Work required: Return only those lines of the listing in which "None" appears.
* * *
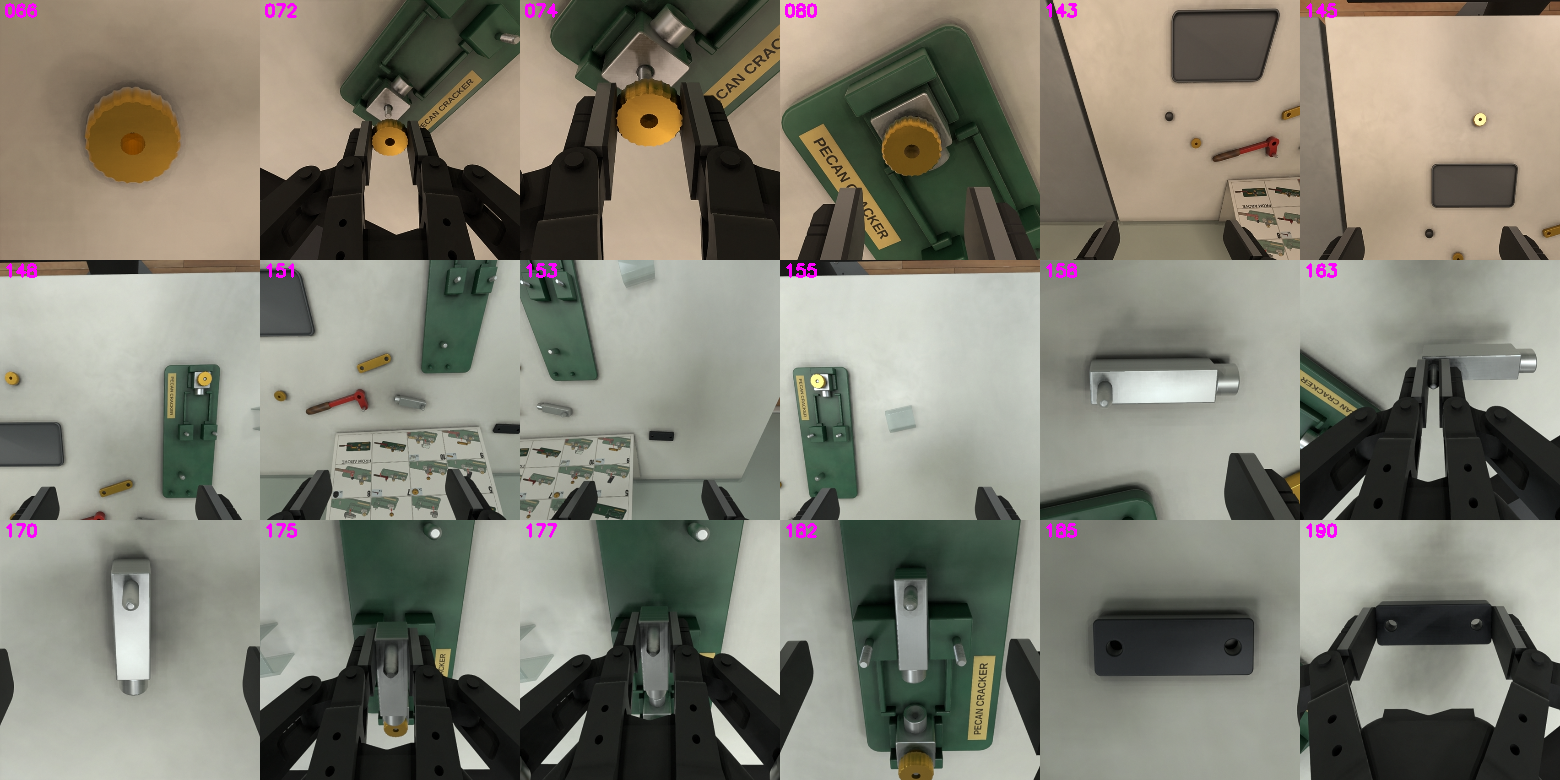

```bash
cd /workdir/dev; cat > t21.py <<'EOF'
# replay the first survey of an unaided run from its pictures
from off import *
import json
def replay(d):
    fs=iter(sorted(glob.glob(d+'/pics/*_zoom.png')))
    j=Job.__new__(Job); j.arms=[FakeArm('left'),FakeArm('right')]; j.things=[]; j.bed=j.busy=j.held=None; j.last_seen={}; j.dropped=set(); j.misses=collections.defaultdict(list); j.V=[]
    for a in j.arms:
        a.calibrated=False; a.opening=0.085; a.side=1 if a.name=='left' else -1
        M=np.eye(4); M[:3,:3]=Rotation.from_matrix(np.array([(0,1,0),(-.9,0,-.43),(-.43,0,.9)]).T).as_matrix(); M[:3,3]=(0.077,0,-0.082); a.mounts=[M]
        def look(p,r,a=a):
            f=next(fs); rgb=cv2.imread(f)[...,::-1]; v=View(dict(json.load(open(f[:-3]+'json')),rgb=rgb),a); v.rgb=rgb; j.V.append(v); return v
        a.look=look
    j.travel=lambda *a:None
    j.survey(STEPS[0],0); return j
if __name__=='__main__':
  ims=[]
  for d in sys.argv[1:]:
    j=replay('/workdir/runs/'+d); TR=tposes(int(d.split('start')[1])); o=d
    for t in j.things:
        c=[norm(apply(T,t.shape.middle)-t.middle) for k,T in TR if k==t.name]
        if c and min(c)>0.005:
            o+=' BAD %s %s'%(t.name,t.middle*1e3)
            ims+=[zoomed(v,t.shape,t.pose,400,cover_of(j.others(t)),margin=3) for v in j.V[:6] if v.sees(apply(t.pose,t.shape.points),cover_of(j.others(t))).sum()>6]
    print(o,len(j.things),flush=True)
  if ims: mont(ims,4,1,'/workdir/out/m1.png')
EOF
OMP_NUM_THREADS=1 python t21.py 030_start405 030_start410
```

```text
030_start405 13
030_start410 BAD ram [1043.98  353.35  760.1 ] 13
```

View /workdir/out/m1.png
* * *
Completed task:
    j=Job.__new__(Job); j.arms=[FakeArm('left'),FakeArm('right')]; j.things=[]; j.bed=j.busy=j.held=None; j.last_seen={}; j.dropped=set(); j.misses=collections.defaultdict(list); j.V=[]
    j.travel=lambda *a:None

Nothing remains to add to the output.